Business improvement has always employed many different tools and methods. Lean and Six Sigma tools mutually support each other:
Lean focuses on reducing waste and creating flow whilst Six Sigma focuses on reducing variation and defects.
If your process is lean and process variation is high it will prevent flow and increase costs.
If your process variation is low, poor flow increases costs.
Deploying Lean Six Sigma together, reduces delays, defects and costs increasing profit.
Lean tools
5S
5S is a tool to organize the workplace reducing clutter, the mantra being a place for everything and everything in its place.
The English names for the acronyms are Sort, Set, Sweep, Standardise and Sustain.
5 Whys
5 Whys simply ask why five times to get to the root cause of a problem
eg The marble on the Jefferson state memorial is deteriorating?
Why?
They are washing the Pidgeon excrement off with detergents.
Why?
The Pidgeon’s come to eat the spiders.
Why?
The spiders come to eat the midges
Why?
Midges attracted by flood lights on monument (Root Cause)

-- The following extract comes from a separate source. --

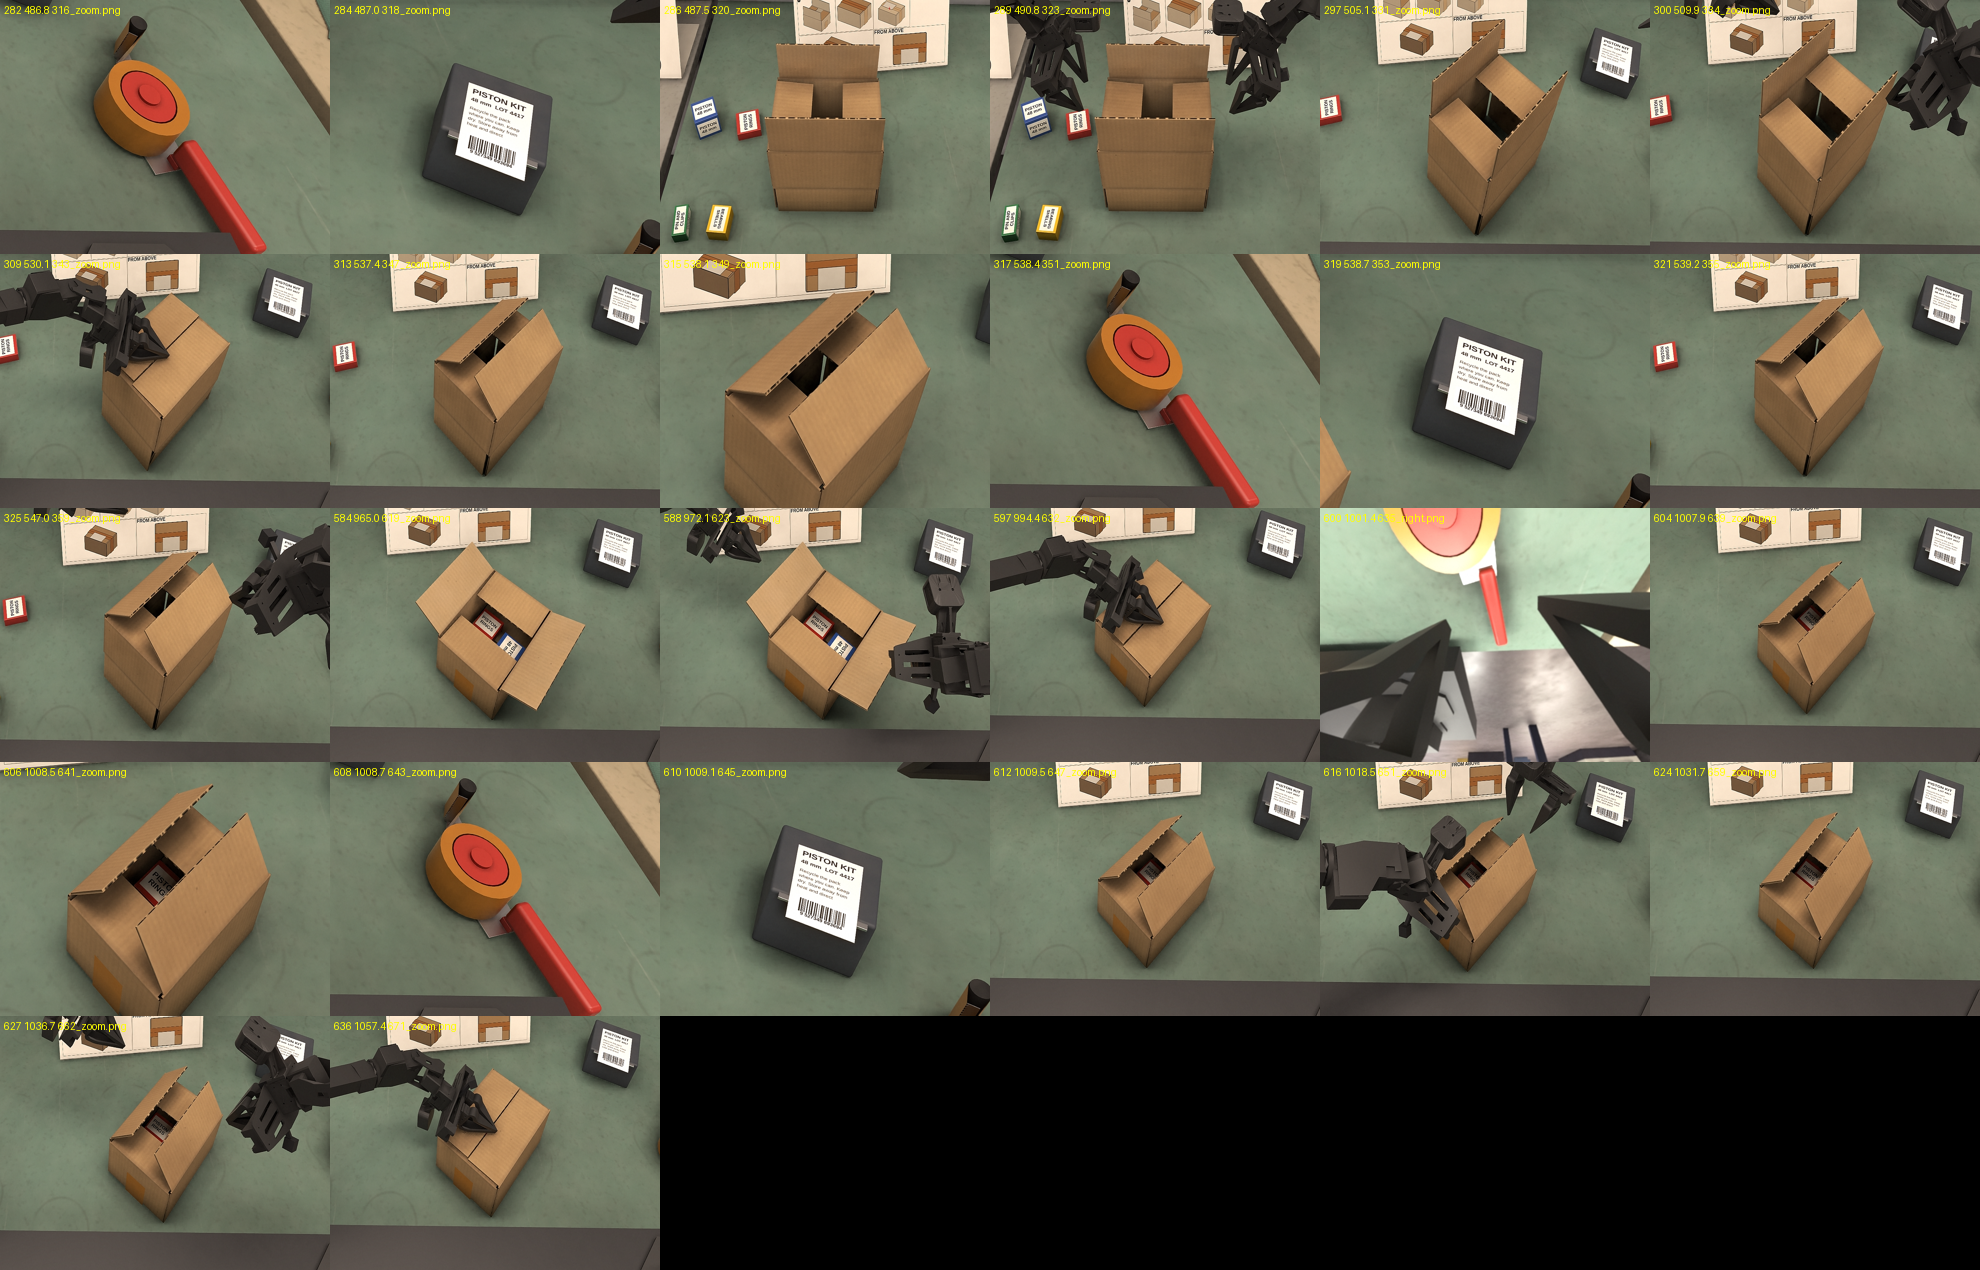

Activity Mapping/ Value Stream Mapping
Reviewing the process and material delivery systems for waste and bottlenecks in the flow.
Setup Reduction
Setup Reduction and Changeover Analysis
7 Wastes
7 Wastes looking at the wastes of Transportation, Inventory, Motion, Waiting, Over-processing, Overproduction, Defects + People Skills.
Product Family Sets
This tool groups common processes and steps for different product families. A review of the factory layout reduces the seven wastes.
Moments of Truth
Customer visits provide valuable opportunities for improvements. Often they will observe issues hidden within the business culture.
Six Sigma Tools
Design For Six Sigma
Key characteristics of the design are analyse from two view points:
- Critical To Quality features identified from the customer perspective.
- The other perspective looks at failures using PFMEA and DFMEA adding extra requirements to avoid issues.
Transfer functions derived for Key Characteristics. Control factors are selected and monitored using statistical process control. There are several tools used for identifying control factors. examples are:
- Design of experiments
- Regression
- Correlation
- Hypothesis testing
- Scatter Diagrams
- CNX diagrams
- Ishikawa Diagrams
- Brainstorming
- Control Charts
- Histograms
- Pareto Charts
Six Sigma Process Improvement
The other strand to Six Sigma is Process improvements using variation management and problem solving.
Many of these tools are listed above within the DMAIC framework.
Six Sigma Improvement Projects
Six Sigma Projects are usually scoped by the senior management team and Black Belts.
Black Belts are full time act as mentors and coaches for Green belts running the projects part time with their own teams. The projects usually follow the Define, Measure, Analyse, Improve, Control process. Projects are reviewed at each phase to remove any issues.
I can assure you that the best savings can be made using the combined methods.